Menurut Winkel (2007) ada tiga cara untuk mengubah perilaku berdasarkan teori A-B-C:
1. Antecedent (diubah) Behavior Consequence (tetap)
2. Antecedent (tetap) Behavior Consequence (diubah)
3. Antecedent (diubah) Behavior Consequence (diubah)
Antecedent adalah kejadian-kejadian yang mendahului behavior dapat berupa pemberitahuan
atau ajakan sebelum seseorang diminta melakukan sesuatu. Consequence adalah efek-efek yang
mengikuti atau berlangsung sesuadah behavior. Perilaku (behavior) sam dengan yang disebut
reaksi (respon). Kejadian atau pengalaman yang berlangsung sebelum perilaku muncul
(antecedent) sama dengan stimulus. Efek yang timbul sesudah perilaku (consequence) sama
dengan dalam konsepsi Skinner (1983) penguatan (reinforcement), yaitu efek yang memperbesar
kemungkinan bahwa perilaku yang diinginkan muncul kembali pada lain kesempatan. Dalam
pendekatan operant learning hal penting adalah penguatan atau (reinforcement) yang dapat
menghasilkan perilaku yang dikehendaki. Konselor hendaknya dapat memilih tindakanya agar
dapat memberikan penguatan terhadap siswa, konselor juga harus bisa memanfaaatkan situasi
untuk memperkuat perilaku siswa yang dikehendaki, yang harus diperhatikan adalah saat yang
tepat untuk memberikan penguatan yang diterapkan hendaknya dilaksanakan secara sistematis,
konselor harus mengetahui kapan dan bagiamana memberikan penguatan.

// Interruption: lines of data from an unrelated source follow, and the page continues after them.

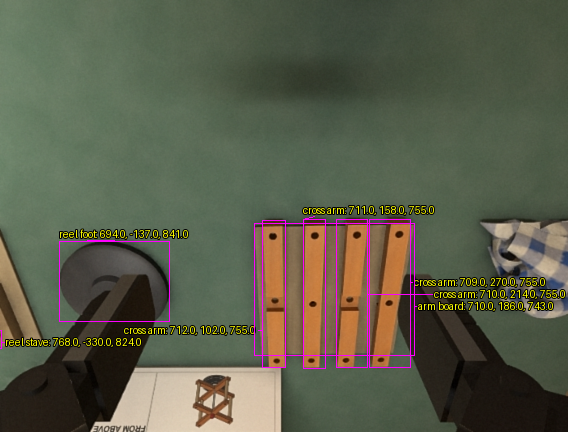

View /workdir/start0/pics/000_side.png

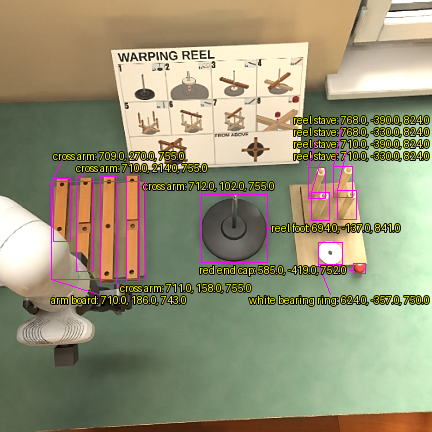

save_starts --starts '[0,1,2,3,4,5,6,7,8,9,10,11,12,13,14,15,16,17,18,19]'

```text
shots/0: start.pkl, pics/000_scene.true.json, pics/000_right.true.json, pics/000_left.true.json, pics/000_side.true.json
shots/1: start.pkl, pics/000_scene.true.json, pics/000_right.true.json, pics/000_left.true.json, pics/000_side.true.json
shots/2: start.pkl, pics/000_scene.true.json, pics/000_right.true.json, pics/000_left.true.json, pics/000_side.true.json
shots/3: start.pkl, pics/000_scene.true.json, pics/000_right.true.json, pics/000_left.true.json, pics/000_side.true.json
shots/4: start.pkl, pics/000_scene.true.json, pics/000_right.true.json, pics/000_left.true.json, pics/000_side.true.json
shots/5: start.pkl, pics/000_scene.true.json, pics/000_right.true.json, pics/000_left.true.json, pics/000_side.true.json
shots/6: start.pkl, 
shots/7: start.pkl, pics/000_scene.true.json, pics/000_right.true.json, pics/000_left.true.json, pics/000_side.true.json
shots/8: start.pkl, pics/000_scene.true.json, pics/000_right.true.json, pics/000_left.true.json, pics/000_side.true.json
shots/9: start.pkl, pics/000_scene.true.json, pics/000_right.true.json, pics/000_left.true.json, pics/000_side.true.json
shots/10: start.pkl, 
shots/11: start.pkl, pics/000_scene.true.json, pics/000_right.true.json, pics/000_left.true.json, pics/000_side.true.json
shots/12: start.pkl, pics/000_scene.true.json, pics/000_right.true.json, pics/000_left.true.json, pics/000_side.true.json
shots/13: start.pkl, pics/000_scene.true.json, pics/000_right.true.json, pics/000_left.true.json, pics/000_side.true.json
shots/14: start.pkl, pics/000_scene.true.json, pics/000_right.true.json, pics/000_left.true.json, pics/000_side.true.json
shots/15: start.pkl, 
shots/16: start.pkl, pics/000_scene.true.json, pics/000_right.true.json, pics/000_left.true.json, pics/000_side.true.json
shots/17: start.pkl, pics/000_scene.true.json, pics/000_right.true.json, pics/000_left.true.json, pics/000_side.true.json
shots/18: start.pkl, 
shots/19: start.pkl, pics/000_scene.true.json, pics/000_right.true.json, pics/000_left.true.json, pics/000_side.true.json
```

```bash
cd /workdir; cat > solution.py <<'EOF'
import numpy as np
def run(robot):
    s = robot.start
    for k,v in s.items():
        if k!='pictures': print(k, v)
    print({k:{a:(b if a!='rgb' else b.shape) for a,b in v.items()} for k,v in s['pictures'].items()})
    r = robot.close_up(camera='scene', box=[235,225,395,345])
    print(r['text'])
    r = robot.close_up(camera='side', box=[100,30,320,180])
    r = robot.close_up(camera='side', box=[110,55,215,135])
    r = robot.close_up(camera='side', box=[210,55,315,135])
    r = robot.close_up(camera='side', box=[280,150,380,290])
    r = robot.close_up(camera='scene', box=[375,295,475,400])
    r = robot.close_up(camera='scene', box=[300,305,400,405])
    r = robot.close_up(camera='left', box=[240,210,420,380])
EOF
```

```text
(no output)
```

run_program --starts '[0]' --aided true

Manusia merupakan makhluk reaktif yang tingkah lakunya dikontrol oleh faktor-faktor dari luar.
Manusia memulai kehidupannya dengan memberikan reaksi terhadap lingkungannya dan
interaksi ini menghasilkan pola-pola perilku yang kemudian membentuk kepribadian. Tingkah
laku seseorang ditentukan oleh banyak dan macamnya peguatan yang diterima dalam situasi
hidupnya.
Tingkah laku tertentu pada individu dipengaruhi oleh kepuasan dan ketidakpuasan yang
diperolehnya. Manusia bukanlah hasil dari dorongan tidak sadar melainkan merupakan hasil
belajar, sehingga ia dapat diubah dengan memanipulasi dan mengkreasi kondisi-kondisi
pembentukan tingkah laku.
Kasus
Dalam sebuah keluarga terdiri dari bapak, ibu dan 2 orang anaknya. Dalam keluarga ini
menerapkan pola asuh otoriter semua bentuk peraturan rumah dan keputusan berada di pihak
orang tua. Dalam kehidupan sehari-hari kedua anak ini hidup dibawah tekanan orang tuanya,
entah itu mengerjakan tugas sekolah, bersih rumah atau lainnya. Setiap harinya mereka selalu
tertekan oleh orang tuanya dan merasa dirumah mereka tidak dapat bermain dan berkerasi
sehingga hal ini membunuh karakter dan keperibadian anaknya. Hingga pada suatu hari kedua
anak ini mencoba mencoba mencari kesenangan di luar rumah dan bermain dengan teman
sebayanya. Dan mereka menawarkan sesuatu yang belum pernah mereka dapatkan di dalam
rumah seperti merokok, dan minum-minuman keras. Dengan demikian mereka merasa terbebas
dari beban dan tekanan orang tua.
Pembahasan
Berdasarkan kasus tersebut maka dapat kita simpulkan bahwa tekanan lingkungan rumah yang
terlalu berlebihan hanya akan membuat akan mencari jalan kesenangan sendiri sehingga ini akan
memberikan dampak negative terhadap perkembangan psikologi anak itu sendiri.
Lingkungan adalah faktor pendukung perkembangan psikologi manusia, lingkungan yang
kondusif serta jauh dari sifat-sifat negative maka akan menciptakan manusia yang memiliki
kecerdasan dan perkembangan yang maksimal.